If, in addition to looking whether things get modified, you look at what values they take and how they get modified, you likely can spot things such as the score (it’s a fairly safe bet that is stored as a multi-byte number in contiguous memory, either as BCD or binary) or number of lives left (gets decreased during gameplay)

On current hardware, you probably can also add code that hunts for correlations between what happens on screen and what’s in memory. Those might help you to find a correlation between a memory location and the flight height of the chopper, for example.

It likely also is possible to detect, say, the code for shooting by frequently sampling the program counter, comparing a set of samples from flying around without ever shooting with one of flying around while shooting constantly.

Given today’s powerful hardware, there’s a lot of automaton that can be done on this.

I can even envision using modern AI (“there’s a helicopter on screen. What memory locations seem to store its height and orientation?”) for reverse engineering 8-bit games.


Tom7 implemented some of this with his Learnfun and Playfun (https://www.youtube.com/watch?v=xOCurBYI_gY) - It looks for lexicographical changes to bytes in memory (i.e., one byte seems to almost always increase, and then when it suddenly decrements, a neighboring byte is incremented) as a way of calculating memory location for increasing values (score, x-position), and similarly detects bytes that generally seem to decrease (lives).

It then tries to play the game, choosing inputs that increase the values that should be increasing (move right, gain lives), or tries not to decrease the values that are decreasing (don't die).
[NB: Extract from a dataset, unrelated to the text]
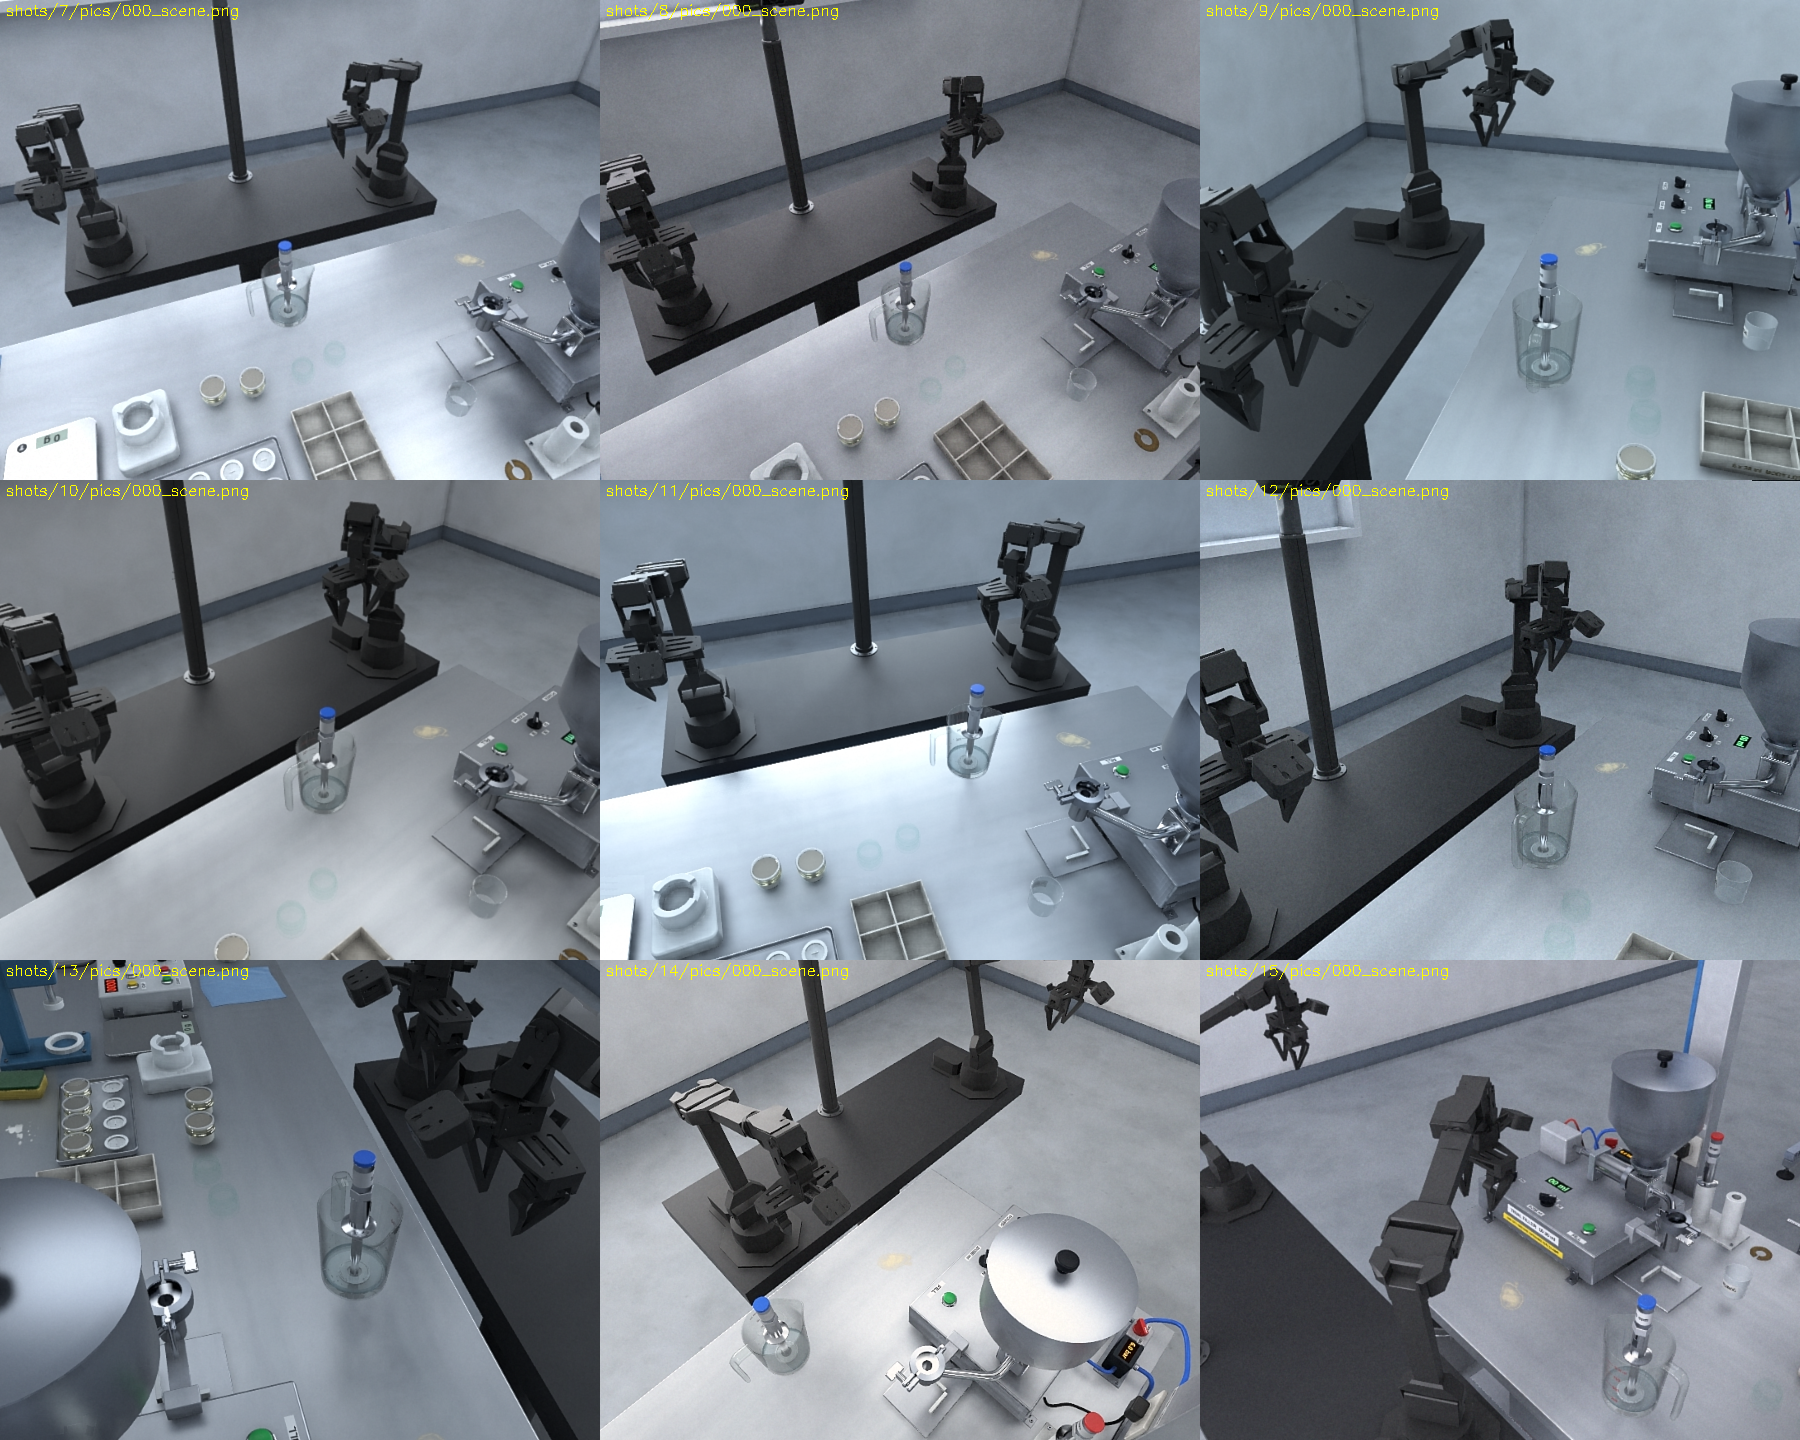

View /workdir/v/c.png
This refers to the 1982 Apple II original version of Choplifter [0], not to the 1985 Sega arcade port [1]. Hence I couldn't at first understand claims like "There’s only one level, only three enemies, and you can play it to completion in a few minutes."; the 1985 version has much more.

[0]: https://en.wikipedia.org/wiki/Choplifter [1]: https://www.arcade-museum.com/Videogame/choplifter


(the 1985 Sega arcade port is the one you'll find on all the ROM sites. It's much better.)


I remember seeing choplifter in action at a nearby computer store. The salesman showed us the game while demoing an Apple ][ then boasted over the fact that he could also just switch the TV serving as a monitor over to a broadcast channel to watch soap operas.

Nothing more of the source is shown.